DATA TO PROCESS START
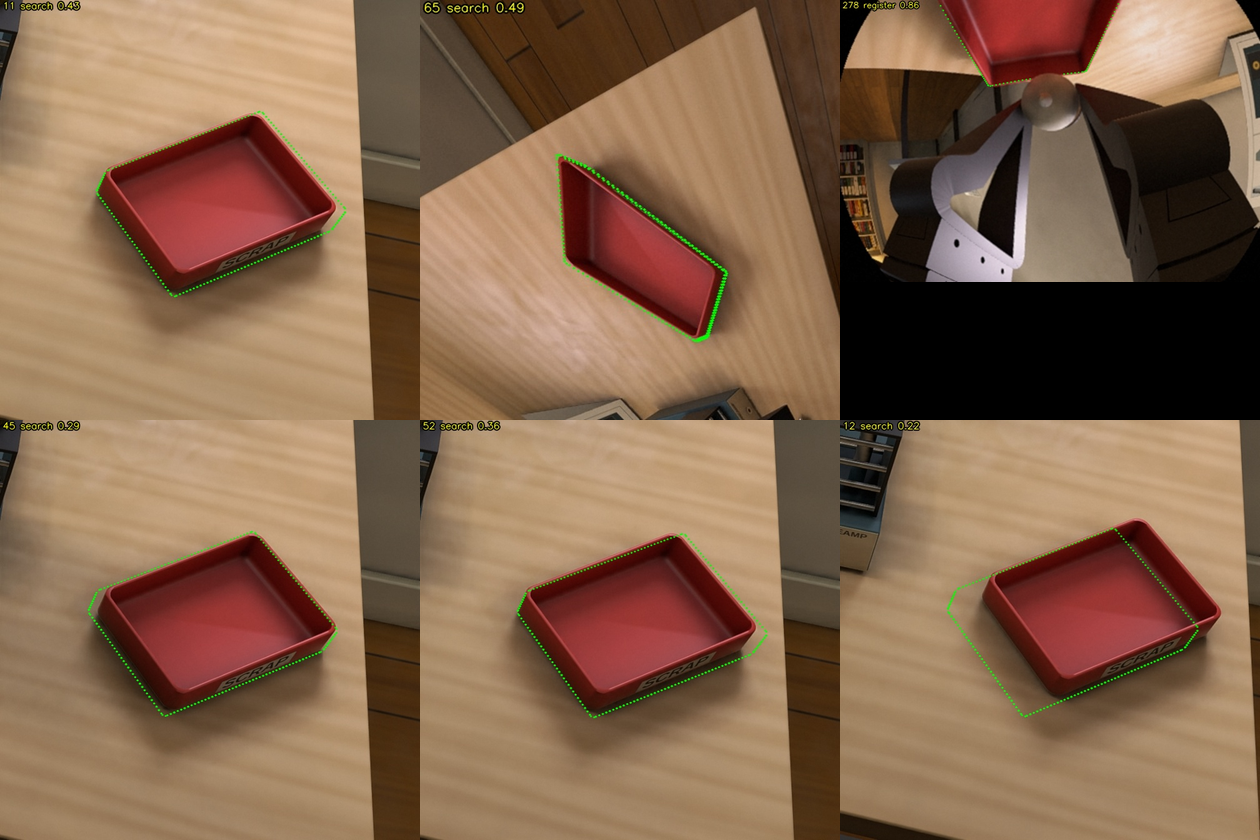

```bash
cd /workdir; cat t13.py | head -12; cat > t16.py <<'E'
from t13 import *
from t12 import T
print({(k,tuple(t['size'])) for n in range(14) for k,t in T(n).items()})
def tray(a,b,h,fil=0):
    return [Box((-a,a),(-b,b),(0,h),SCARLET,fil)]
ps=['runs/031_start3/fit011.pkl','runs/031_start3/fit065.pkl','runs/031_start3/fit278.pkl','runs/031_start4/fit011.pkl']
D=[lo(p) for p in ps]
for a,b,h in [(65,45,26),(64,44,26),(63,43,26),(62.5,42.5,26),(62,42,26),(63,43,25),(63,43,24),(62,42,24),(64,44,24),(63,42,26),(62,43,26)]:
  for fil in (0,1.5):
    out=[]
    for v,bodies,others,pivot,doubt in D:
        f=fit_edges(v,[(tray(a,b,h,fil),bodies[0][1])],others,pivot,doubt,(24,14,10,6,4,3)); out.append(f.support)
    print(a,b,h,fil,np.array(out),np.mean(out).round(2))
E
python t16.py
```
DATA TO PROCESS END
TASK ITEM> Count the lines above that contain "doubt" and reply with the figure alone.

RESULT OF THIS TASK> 2